London: BFI Publishing, 2004.
ISBN: 1 844 57006 1
204 pp
UK£13.99
(Review copy supplied by BFI Publishing)
Jason Wood’s 100 American Independent Films is one of the first titles to be released in the new BFI Screen Guides series and in its pages represents something of the purpose of the series. It is essentially a personal encyclopaedia of the field, prioritising the individual response as much as the informational foundation of the film guide. Small and squat, in format it resembles a notebook more than a textbook, a likeness also present in its content. Wood’s contribution to the field is more interested in sharing ideas and motivating interest in the American independent film, than it is with developing new work in the area or challenging and recreating definitions at its heart. Scott McGhee and David Siegel (Suture) in their preface, at first acknowledge the notion of steadfast and irrefutable markers of “independence” (whether financial or aesthetic) and then somewhat abandon them in favour of an elusive notion of “spirit”. Such a concept is ultimately invoked by Wood to justify the inclusion of some titles the author worries will surprise the reader, but which are essentially tied to the personal nature of the project and the sometimes inexplicable love for a film.

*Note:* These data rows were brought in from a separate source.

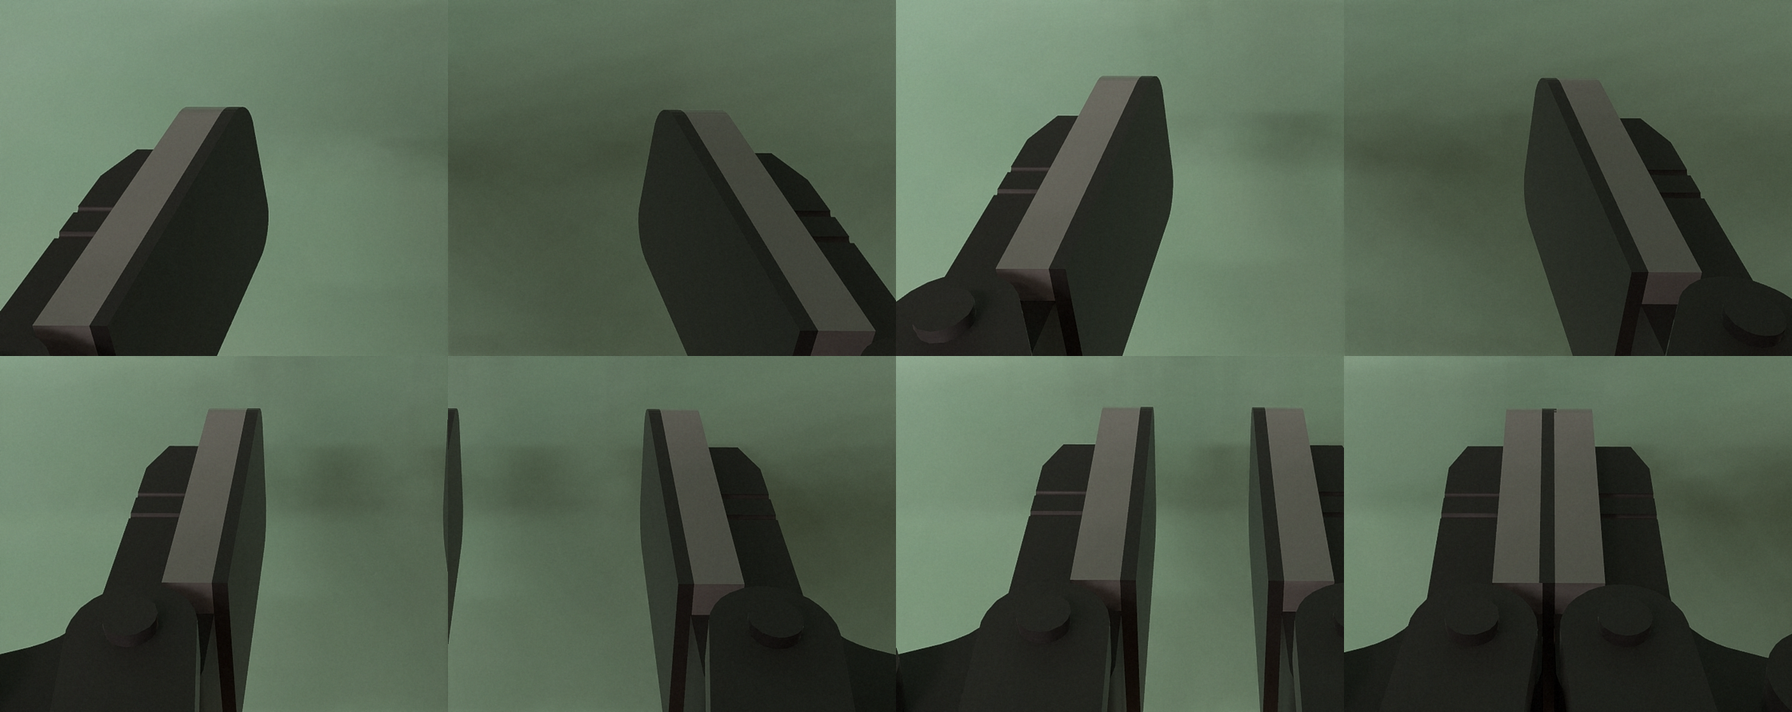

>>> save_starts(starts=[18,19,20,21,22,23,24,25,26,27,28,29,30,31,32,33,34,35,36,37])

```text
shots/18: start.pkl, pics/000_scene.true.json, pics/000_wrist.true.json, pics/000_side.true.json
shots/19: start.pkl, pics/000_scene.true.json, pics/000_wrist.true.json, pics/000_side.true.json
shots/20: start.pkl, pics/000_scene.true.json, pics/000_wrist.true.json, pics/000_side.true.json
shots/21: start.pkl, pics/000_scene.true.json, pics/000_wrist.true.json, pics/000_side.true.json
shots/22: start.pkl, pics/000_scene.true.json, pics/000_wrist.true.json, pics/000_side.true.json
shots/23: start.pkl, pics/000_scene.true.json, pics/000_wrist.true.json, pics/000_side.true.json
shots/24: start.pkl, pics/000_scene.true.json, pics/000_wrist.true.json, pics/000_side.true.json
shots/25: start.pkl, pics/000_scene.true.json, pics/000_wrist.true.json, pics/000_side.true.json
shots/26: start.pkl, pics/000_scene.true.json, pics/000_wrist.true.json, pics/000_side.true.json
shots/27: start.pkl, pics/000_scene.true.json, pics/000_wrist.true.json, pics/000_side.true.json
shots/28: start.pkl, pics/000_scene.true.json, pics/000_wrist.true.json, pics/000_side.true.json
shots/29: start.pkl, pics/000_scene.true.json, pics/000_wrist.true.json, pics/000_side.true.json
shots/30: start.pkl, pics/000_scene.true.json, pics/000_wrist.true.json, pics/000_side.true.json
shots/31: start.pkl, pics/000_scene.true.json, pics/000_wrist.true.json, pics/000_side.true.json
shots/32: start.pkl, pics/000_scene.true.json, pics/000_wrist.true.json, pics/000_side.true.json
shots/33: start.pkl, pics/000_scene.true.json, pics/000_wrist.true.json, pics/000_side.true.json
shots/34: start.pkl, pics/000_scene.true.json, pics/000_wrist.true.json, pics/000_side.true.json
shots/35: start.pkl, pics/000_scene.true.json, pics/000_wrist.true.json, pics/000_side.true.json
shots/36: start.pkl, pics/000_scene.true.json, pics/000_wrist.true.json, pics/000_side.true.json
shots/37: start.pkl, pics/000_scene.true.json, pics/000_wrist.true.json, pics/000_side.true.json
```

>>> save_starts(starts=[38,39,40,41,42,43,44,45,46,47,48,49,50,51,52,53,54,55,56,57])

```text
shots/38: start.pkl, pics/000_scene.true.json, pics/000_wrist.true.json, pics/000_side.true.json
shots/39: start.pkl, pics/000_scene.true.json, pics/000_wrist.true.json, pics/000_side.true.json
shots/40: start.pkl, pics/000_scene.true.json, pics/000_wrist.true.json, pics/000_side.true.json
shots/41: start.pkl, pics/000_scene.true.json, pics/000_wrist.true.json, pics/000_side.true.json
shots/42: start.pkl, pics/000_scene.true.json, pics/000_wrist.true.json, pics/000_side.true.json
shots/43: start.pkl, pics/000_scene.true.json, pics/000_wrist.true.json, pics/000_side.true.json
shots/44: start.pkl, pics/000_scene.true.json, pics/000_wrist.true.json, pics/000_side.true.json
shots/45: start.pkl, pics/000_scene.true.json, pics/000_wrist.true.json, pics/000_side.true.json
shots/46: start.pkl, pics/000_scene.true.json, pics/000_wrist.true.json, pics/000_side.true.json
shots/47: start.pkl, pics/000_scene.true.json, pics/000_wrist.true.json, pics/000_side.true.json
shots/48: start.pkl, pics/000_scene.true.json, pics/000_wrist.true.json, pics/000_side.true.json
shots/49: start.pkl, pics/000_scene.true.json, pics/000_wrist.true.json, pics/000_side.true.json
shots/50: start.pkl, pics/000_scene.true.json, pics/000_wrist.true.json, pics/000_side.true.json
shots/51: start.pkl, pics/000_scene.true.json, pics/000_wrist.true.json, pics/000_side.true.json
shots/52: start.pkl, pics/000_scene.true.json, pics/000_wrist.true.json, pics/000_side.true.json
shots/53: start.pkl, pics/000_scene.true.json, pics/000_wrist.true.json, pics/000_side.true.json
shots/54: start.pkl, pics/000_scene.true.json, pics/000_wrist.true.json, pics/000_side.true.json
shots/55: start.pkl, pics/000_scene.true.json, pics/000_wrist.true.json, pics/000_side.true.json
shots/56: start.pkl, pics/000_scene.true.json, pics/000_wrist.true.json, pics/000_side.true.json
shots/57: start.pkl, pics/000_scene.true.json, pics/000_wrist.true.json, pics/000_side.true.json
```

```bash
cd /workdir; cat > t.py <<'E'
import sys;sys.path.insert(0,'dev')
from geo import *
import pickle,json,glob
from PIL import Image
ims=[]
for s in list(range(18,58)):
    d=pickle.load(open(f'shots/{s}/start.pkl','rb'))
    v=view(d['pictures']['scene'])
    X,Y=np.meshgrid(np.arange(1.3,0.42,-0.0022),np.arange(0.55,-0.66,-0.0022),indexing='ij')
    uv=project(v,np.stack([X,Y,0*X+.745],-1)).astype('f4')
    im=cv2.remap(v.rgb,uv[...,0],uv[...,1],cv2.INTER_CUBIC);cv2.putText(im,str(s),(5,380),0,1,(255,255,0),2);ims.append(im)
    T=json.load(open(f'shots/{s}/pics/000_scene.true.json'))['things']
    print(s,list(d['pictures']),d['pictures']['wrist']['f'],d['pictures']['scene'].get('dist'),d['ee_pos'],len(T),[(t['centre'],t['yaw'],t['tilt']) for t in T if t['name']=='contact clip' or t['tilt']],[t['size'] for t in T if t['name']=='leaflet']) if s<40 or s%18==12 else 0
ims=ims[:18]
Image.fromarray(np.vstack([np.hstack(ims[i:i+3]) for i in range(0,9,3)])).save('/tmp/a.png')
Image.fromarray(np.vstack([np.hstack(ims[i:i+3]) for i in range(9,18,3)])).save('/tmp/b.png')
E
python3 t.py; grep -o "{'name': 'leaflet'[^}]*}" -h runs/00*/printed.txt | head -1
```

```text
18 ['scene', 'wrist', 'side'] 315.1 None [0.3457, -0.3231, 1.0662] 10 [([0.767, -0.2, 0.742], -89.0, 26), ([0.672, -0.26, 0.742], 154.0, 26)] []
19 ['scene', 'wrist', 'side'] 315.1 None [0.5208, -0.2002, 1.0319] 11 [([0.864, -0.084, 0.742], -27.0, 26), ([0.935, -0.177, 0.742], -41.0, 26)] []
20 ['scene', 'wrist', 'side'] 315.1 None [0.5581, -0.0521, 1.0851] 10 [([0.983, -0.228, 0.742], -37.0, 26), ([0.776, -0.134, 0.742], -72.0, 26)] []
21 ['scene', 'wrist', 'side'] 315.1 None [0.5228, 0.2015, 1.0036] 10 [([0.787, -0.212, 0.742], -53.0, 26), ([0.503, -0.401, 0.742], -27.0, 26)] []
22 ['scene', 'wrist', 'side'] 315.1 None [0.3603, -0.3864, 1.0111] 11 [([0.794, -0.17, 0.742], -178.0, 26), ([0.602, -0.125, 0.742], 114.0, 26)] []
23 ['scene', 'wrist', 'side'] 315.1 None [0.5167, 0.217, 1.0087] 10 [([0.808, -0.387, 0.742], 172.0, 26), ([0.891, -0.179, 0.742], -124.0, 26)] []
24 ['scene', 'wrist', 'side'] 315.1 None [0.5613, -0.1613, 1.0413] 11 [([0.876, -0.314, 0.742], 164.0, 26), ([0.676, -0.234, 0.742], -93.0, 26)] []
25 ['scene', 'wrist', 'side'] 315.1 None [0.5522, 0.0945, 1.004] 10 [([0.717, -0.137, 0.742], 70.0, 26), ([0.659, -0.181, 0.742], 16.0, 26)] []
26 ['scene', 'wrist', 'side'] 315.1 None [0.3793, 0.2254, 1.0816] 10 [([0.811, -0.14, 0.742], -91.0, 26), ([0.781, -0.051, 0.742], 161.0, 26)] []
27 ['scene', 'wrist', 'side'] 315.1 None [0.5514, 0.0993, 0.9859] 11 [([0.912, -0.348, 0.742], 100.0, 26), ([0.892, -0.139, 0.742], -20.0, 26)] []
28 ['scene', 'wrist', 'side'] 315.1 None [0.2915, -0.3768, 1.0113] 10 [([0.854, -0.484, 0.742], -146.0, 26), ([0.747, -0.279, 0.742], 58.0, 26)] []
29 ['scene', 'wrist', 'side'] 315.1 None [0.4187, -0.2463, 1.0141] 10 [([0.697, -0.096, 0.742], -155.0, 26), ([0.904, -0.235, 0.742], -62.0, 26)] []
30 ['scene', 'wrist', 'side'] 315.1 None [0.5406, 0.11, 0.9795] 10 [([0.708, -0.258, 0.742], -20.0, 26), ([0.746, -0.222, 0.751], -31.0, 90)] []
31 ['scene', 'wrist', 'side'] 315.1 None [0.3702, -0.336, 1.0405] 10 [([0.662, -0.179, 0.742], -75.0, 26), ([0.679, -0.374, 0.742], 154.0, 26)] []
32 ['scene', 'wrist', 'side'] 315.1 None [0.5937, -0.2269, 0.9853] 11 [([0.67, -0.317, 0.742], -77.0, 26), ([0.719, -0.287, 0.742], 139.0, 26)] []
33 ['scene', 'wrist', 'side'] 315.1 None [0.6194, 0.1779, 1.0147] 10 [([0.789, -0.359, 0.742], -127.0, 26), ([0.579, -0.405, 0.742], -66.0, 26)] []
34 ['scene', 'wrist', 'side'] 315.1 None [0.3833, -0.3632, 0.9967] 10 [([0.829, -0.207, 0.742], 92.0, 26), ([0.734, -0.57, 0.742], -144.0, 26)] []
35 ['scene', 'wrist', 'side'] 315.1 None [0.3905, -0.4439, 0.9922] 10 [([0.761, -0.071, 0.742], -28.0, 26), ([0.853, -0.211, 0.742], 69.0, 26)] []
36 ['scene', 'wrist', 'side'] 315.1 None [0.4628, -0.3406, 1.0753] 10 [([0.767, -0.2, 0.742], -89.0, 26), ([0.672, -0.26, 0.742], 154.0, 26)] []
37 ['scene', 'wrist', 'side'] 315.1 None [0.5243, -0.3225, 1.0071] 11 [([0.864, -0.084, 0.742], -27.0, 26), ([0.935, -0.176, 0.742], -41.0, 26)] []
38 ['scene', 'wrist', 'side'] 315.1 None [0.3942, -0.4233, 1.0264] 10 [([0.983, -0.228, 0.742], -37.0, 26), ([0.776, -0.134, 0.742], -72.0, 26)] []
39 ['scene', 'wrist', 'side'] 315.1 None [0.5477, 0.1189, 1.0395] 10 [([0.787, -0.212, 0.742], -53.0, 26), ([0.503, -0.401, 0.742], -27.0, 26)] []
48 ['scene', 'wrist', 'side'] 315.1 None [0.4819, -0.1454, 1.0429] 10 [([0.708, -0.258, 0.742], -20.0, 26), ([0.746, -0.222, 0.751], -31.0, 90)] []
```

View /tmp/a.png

The accessibility of the text ultimately informs the theoretical simplicity underpinning the work – establishing workable criteria and explaining the inclusion of some questionable examples of the field (Soderbergh’s Schizopolis is invoked on this charge), Wood wastes little effort in laying the conceptual foundation upon which his 100 entries rest. He contextualises his selection with a brief theoretical and historical introduction to independent American cinema, including some of the filmmakers and movements which were excluded for the sake of refining the task. The bulk of the volume is occupied by the title entries in which Wood calls on published scholarly and popular material to provide critical and factual commentary (Hiller’s and Pierson’s work on independent cinema features heaviest). Each entry suggests a position within a larger system of production, be it generic, industrial or historical, and points to other films by which to read its position. Wood acknowledges the development and cultivation of genres largely unique to the independent scene – New Queer Cinema, the Horror New Wave of the Seventies, the Slacker pic – and attempts to thread such a reading through the included films. However, the alphabetical film-per-entry format of the book discourages such an approach to connect these films conceptually. There’s no real sense of an overarching cohesion forged among the hundred titles, instead they come across as a sometimes disparate collection of texts unified, at times precariously, by the notion of an “independent spirit”, itself an entirely subjective notion. This is not necessarily a weakness in the book – ultimately it points to the heterogeneity of the independent industry and the texts produced within its nebulous structure.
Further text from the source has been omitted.